Expecting device dev-disk-by\x2duuid-1234..(rest of old swap uuid)


The timeout interval is 90sec, so a lot of time. After have read "man systemd-fstab-generator" and "man systemd.swap" it seems this behaviour is caused by systemd reading fstab on boot and creating automatically a service file for the old swap UUID, and the same time not creating anyone for my new swap UUID.

I think this is wrong, it's legitimate for a user to want to re-organize his disk layout outside of fedora, for example replacing his swap partition for a bigger one after having expanded physical ram.

As this operation can't be carried while within Fedora, a gparted live cd must be used, and gparted won't update the fstab file.


As a side note, dracut had similar problem with new swap partitions, but that have been already fixed in bug 995843

Comment 1 Nelson Benitez 2013-08-17 08:48:18 UTC
Two quick/workaround fixes I'm thinking of right now:

As read in "man systemd.swap":

"Unless the noauto option is set for them all swap units configured in /etc/fstab are also added as requirements to swap.target, so that they are waited for and activated during boot."

So:

1) Change the /etc/fstab swap units to be 'noauto' by default, and if the user wants them to be waited and checked, he adds the 'auto' option.
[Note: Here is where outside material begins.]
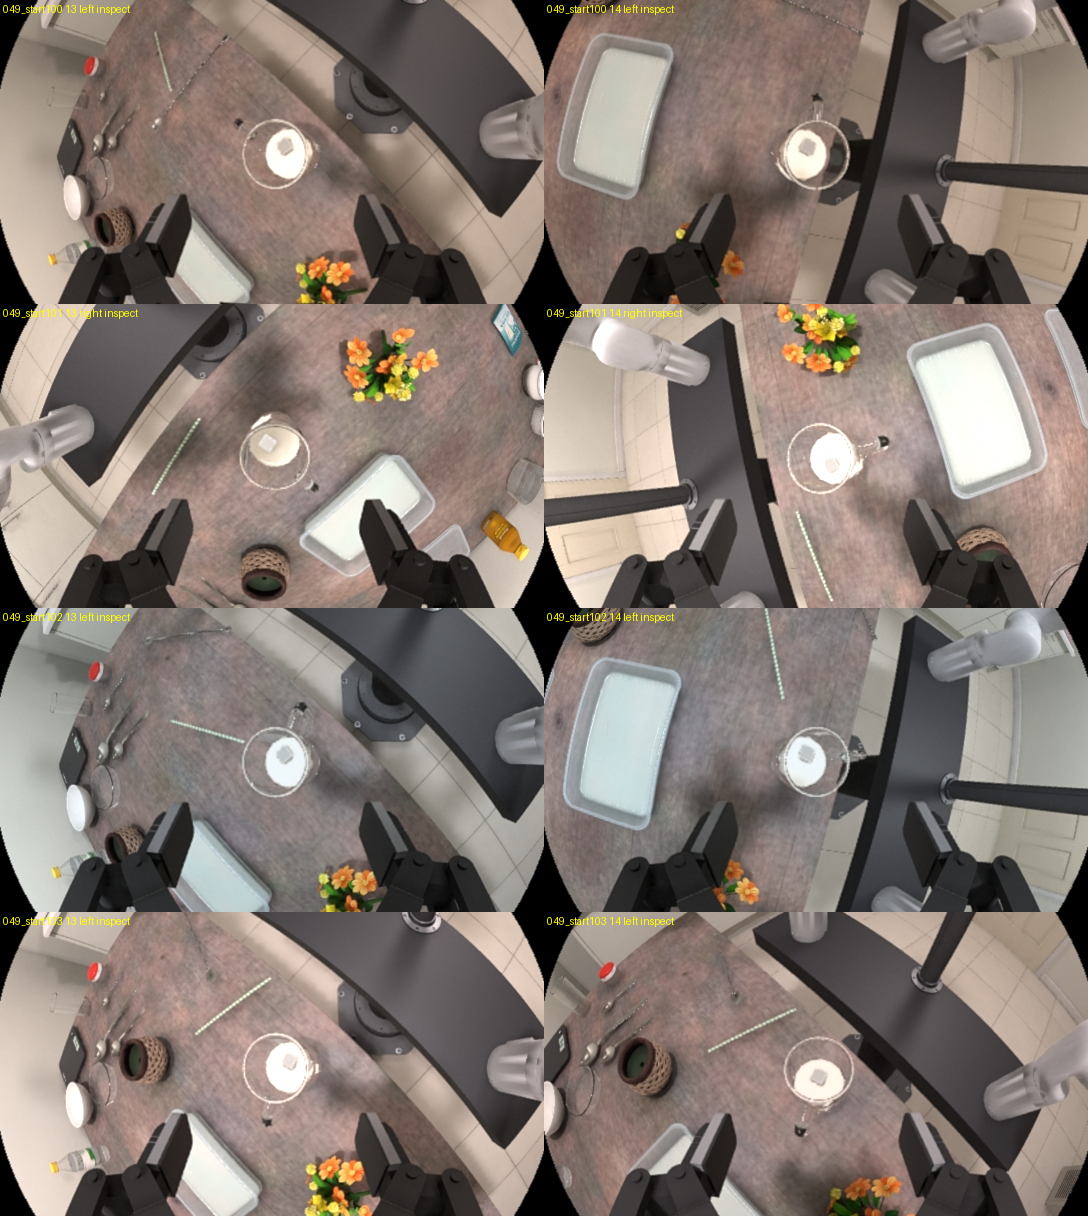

2) Otherwise, if /etc/fstab listed swap uuids are still wanted to be 'auto', add them automatically the TimeoutSec option to be 2sec or so. Default is now 90sec.

Comment 2 Nelson Benitez 2013-08-17 09:34:49 UTC
Quick way to reproduce:

1) Create a gparted live cd or usb, see http://gparted.sourceforge.net/livecd.php

2) Boot gparted, then select your swap partition and in the context menu execute "Generate new uuid". Alternatively you can delete the partition and create it again.

3) Now boot again into fedora..

Comment 3 Harald Hoyer 2013-08-19 08:02:16 UTC
Well, as always, if you change your system's disk layout, you _always_ have to correct your /etc/fstab, too.

Comment 4 Michal Schmidt 2013-08-20 14:39:28 UTC
(In reply to Nelson Benitez from comment #1)
> 1) Change the /etc/fstab swap units to be 'noauto' by default, and if the
> user wants them to be waited and checked, he adds the 'auto' option.

'noauto' would prevent the swap from being automatically activated on boot entirely.
The behaviour you describe is better achieved by 'nofail' - it will cause the swap unit to lose its ordering with respect to swap.target. Such a swap will be activated asynchronously with the rest of the services during boot. It is not safe to be the default, because services may require more memory than is available before activating swaps.

> 2) Otherwise, if /etc/fstab listed swap uuids are still wanted to be 'auto',
> add them automatically the TimeoutSec option to be 2sec or so. Default is
> now 90sec.

The timeout needs to be long enough to let buses be scanned and slow devices probed.

I agree with Harald. You need to adjust your /etc/fstab after causing the change of UUID.
In the future we may get by without an /etc/fstab entirely in the simple cases ("Zero Configuration File System Discovery and Mounting", http://www.linuxplumbersconf.org/2013/ocw/sessions/1359), but we're not there yet.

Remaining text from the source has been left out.